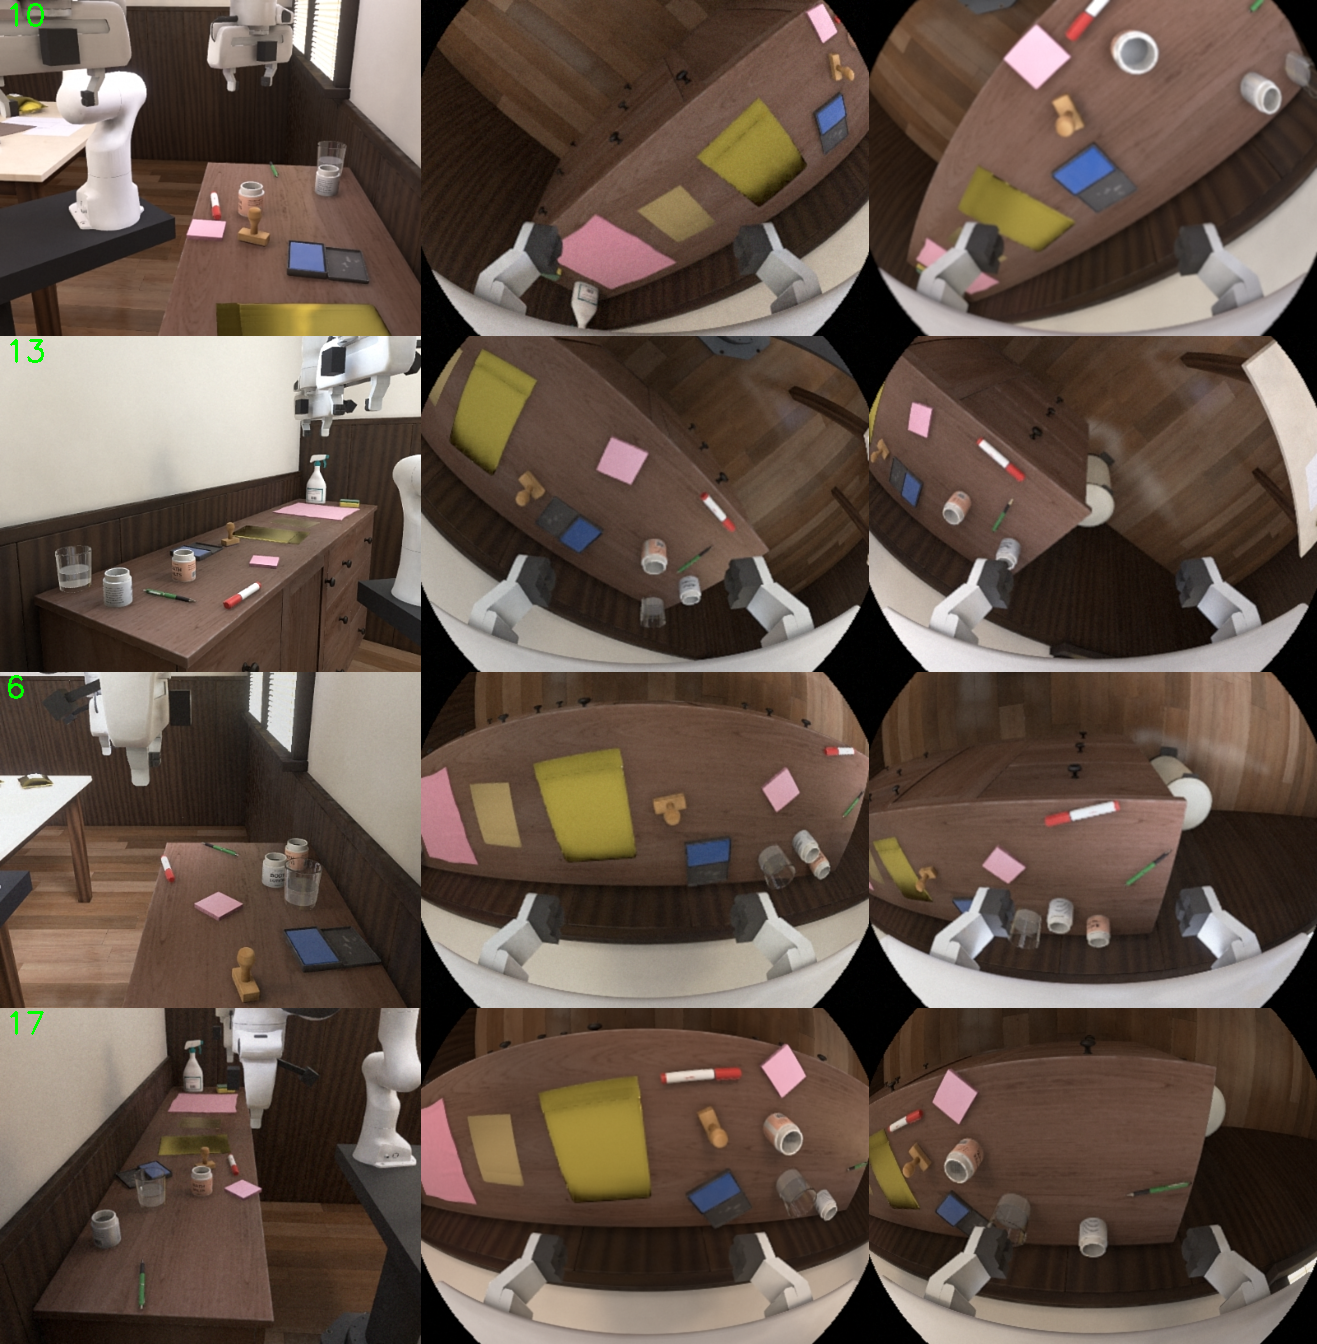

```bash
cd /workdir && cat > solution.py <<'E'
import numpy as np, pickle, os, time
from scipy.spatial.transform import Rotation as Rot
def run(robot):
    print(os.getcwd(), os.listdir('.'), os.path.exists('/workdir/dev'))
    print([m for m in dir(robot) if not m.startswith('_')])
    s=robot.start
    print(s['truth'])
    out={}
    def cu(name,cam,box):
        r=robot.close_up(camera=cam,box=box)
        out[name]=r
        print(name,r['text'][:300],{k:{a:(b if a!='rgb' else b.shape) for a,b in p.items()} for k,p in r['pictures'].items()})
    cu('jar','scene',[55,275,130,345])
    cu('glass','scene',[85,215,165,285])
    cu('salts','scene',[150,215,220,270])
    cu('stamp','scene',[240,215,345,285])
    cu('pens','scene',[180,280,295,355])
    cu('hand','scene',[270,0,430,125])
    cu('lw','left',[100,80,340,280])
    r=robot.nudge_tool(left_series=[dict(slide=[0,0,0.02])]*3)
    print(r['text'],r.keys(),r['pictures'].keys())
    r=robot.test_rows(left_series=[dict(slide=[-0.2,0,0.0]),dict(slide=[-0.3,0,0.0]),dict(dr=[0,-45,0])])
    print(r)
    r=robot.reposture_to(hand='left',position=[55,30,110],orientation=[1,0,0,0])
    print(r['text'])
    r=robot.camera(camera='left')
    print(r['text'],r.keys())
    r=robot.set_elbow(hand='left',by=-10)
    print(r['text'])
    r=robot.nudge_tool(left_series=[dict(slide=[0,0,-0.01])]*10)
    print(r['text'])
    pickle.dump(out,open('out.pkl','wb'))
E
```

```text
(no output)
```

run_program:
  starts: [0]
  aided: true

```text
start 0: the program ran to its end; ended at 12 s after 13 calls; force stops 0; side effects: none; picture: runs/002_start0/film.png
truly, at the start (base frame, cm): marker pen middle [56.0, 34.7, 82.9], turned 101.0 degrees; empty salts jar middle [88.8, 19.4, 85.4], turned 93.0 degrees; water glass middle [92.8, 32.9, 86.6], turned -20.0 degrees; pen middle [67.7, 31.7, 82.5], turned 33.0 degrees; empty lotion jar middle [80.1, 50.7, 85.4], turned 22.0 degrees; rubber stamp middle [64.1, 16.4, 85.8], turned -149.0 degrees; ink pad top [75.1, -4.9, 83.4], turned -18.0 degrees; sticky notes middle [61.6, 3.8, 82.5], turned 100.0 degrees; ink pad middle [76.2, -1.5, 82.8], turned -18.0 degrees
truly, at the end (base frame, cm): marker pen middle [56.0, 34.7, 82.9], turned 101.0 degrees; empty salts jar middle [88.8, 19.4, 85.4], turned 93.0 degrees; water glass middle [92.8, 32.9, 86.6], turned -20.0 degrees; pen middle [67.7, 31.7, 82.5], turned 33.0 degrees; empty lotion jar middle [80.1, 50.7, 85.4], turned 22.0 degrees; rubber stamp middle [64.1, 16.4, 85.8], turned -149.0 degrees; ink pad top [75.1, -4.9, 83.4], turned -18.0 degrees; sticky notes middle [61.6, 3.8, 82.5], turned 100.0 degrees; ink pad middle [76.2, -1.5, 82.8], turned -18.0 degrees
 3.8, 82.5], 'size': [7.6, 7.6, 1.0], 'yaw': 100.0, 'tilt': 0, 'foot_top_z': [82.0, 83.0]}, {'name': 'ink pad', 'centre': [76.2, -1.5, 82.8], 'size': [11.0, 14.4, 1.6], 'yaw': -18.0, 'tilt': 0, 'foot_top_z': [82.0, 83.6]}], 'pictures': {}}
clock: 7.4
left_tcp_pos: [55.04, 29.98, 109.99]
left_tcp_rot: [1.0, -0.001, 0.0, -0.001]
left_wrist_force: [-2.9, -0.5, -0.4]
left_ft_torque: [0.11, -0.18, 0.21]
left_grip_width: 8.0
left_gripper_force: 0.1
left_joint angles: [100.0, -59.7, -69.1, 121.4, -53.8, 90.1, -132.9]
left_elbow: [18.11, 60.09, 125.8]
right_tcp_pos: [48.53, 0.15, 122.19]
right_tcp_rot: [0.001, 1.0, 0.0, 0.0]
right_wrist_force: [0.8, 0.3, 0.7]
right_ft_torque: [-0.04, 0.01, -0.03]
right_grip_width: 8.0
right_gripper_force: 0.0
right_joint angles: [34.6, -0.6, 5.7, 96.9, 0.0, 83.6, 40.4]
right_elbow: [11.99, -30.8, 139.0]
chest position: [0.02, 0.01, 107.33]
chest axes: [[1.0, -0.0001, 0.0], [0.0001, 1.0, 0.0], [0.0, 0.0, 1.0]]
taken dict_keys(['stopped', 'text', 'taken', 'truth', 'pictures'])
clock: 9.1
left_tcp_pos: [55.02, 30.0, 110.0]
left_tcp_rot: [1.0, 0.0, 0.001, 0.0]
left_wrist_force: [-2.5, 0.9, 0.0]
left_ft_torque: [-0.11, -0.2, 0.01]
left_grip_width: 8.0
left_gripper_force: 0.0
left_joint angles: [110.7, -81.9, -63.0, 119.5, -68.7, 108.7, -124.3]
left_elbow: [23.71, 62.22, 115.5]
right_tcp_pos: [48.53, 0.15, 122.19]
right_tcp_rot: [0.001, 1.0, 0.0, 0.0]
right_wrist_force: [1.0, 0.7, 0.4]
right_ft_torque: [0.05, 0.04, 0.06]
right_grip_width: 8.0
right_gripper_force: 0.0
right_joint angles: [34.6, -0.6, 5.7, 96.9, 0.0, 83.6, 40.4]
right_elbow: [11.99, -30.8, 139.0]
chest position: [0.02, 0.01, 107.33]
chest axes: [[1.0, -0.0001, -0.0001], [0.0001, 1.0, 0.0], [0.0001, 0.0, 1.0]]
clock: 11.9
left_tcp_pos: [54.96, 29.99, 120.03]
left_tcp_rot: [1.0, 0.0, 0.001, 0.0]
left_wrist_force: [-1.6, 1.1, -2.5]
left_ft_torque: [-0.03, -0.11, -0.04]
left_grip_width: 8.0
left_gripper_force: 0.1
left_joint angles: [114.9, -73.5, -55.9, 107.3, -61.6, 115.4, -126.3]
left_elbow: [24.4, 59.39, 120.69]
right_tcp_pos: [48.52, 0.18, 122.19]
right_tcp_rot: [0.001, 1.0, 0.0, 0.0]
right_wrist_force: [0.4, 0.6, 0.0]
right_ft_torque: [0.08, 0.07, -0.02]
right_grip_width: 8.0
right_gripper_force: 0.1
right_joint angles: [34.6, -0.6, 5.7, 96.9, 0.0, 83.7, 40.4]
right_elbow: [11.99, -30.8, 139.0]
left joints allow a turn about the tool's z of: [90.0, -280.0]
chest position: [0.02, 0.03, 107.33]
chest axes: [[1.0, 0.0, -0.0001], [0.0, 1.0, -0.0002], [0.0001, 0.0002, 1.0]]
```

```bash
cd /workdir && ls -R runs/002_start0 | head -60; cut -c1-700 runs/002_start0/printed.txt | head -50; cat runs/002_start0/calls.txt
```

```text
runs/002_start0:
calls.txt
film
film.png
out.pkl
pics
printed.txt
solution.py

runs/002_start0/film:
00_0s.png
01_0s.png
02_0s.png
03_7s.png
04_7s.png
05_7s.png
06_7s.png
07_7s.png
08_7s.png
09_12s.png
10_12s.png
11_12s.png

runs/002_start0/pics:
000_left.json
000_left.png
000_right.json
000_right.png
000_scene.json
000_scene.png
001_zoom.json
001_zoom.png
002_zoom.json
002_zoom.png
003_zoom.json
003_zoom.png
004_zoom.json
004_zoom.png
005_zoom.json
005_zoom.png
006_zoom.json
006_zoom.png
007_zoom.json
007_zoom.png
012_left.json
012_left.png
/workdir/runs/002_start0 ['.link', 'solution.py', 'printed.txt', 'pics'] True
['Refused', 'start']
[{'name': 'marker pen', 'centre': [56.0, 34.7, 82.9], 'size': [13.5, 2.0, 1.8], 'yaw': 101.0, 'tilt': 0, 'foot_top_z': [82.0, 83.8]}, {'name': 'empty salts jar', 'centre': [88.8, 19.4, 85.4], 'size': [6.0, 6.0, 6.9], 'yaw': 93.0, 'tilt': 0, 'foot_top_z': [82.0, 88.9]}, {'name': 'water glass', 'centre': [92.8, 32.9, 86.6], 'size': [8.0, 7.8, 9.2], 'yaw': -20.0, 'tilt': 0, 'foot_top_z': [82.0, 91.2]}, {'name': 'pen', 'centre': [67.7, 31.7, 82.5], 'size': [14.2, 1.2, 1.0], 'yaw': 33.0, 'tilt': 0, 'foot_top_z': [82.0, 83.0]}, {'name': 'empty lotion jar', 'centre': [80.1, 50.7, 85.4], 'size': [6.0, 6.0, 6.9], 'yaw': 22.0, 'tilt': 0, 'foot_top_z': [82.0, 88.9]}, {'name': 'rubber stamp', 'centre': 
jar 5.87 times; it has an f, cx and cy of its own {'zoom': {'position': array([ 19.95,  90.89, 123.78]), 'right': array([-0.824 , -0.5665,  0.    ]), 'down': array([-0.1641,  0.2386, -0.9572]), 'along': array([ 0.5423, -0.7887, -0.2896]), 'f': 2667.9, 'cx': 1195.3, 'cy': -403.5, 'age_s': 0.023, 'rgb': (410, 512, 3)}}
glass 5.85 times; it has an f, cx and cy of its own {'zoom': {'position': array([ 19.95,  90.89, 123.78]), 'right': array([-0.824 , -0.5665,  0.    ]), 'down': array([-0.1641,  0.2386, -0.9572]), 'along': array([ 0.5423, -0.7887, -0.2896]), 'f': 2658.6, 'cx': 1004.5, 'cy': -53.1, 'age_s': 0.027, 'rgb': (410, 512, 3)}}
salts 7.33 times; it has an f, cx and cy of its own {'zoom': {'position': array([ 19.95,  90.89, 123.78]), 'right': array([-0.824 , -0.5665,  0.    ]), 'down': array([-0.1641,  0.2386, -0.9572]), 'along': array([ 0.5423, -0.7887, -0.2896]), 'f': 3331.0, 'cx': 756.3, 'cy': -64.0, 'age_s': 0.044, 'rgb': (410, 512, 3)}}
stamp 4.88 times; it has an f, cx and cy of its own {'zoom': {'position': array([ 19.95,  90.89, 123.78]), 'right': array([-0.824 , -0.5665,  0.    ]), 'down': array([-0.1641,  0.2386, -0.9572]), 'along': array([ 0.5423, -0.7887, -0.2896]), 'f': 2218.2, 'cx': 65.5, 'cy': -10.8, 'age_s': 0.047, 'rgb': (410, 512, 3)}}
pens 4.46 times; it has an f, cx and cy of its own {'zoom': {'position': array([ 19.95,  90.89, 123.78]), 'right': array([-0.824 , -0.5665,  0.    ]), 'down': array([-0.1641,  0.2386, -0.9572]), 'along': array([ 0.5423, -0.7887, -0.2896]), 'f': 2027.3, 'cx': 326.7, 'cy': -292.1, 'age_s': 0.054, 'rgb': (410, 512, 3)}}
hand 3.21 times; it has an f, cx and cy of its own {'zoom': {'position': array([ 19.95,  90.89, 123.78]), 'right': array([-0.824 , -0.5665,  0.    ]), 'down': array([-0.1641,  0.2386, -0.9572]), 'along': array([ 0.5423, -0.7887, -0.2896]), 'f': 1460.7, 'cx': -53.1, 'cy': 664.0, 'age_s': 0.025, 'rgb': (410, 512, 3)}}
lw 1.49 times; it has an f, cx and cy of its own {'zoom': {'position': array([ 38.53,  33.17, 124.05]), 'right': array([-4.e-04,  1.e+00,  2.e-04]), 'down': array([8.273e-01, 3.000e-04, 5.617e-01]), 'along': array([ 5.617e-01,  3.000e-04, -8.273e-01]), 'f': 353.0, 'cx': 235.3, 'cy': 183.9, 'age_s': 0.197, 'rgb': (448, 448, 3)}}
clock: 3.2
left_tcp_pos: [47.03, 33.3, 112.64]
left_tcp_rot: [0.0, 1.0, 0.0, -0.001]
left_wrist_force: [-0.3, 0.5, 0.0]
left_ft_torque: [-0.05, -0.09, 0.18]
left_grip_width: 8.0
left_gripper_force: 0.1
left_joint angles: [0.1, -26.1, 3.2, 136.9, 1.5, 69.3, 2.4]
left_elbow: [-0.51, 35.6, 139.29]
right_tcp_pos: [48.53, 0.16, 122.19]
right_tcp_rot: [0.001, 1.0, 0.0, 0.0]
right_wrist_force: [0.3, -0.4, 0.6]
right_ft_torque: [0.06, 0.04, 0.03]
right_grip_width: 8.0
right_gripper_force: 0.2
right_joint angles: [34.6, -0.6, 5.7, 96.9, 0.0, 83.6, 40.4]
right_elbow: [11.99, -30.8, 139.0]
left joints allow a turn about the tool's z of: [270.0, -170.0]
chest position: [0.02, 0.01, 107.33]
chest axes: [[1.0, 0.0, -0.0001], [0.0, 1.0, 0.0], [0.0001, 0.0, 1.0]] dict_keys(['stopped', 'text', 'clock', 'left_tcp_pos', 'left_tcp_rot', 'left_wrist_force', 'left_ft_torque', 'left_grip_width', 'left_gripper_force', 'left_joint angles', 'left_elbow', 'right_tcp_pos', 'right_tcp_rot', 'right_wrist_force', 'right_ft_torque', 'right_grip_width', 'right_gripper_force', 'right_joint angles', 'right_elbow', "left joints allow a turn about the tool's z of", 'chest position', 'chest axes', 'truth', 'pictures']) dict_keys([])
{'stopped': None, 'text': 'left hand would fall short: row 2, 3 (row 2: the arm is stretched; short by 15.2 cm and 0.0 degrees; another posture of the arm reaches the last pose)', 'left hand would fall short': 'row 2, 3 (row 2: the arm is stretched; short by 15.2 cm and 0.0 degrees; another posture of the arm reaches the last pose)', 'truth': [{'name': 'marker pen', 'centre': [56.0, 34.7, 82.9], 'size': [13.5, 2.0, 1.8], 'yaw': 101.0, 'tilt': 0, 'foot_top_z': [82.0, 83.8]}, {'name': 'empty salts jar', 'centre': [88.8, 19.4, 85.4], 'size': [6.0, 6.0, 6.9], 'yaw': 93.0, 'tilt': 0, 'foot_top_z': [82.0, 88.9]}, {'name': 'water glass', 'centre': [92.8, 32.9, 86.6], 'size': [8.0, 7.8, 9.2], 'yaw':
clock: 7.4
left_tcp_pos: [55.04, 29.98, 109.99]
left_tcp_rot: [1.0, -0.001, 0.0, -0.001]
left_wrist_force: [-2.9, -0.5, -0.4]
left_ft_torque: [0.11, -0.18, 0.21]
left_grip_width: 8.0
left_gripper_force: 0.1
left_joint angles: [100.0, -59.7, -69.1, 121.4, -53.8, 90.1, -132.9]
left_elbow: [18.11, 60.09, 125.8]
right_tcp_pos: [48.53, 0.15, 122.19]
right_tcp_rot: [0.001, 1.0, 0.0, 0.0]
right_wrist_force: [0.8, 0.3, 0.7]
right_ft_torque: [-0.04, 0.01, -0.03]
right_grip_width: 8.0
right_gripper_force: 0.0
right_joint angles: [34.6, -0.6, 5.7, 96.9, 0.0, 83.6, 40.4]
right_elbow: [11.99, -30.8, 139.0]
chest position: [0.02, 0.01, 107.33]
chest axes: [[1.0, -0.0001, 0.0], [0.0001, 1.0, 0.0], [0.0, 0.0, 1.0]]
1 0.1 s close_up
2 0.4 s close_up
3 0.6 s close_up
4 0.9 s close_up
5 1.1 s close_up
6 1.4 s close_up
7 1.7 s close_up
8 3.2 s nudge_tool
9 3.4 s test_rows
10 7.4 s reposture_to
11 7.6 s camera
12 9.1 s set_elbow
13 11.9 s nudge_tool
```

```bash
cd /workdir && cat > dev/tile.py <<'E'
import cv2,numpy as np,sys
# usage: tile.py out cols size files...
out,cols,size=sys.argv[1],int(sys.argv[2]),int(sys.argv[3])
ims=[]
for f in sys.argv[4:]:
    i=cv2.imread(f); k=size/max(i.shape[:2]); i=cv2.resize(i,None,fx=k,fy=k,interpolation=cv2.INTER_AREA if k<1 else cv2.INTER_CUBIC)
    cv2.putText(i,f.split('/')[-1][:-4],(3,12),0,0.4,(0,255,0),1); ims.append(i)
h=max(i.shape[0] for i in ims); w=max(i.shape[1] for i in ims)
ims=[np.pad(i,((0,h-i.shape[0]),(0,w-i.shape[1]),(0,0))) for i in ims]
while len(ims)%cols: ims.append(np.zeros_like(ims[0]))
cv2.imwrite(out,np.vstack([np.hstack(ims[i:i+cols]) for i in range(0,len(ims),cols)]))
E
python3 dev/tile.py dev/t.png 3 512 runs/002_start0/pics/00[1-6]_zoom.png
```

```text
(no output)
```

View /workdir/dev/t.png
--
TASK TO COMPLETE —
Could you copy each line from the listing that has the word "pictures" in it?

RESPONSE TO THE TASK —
        print(name,r['text'][:300],{k:{a:(b if a!='rgb' else b.shape) for a,b in p.items()} for k,p in r['pictures'].items()})
    print(r['text'],r.keys(),r['pictures'].keys())
 3.8, 82.5], 'size': [7.6, 7.6, 1.0], 'yaw': 100.0, 'tilt': 0, 'foot_top_z': [82.0, 83.0]}, {'name': 'ink pad', 'centre': [76.2, -1.5, 82.8], 'size': [11.0, 14.4, 1.6], 'yaw': -18.0, 'tilt': 0, 'foot_top_z': [82.0, 83.6]}], 'pictures': {}}
taken dict_keys(['stopped', 'text', 'taken', 'truth', 'pictures'])
chest axes: [[1.0, 0.0, -0.0001], [0.0, 1.0, 0.0], [0.0001, 0.0, 1.0]] dict_keys(['stopped', 'text', 'clock', 'left_tcp_pos', 'left_tcp_rot', 'left_wrist_force', 'left_ft_torque', 'left_grip_width', 'left_gripper_force', 'left_joint angles', 'left_elbow', 'right_tcp_pos', 'right_tcp_rot', 'right_wrist_force', 'right_ft_torque', 'right_grip_width', 'right_gripper_force', 'right_joint angles', 'right_elbow', "left joints allow a turn about the tool's z of", 'chest position', 'chest axes', 'truth', 'pictures']) dict_keys([])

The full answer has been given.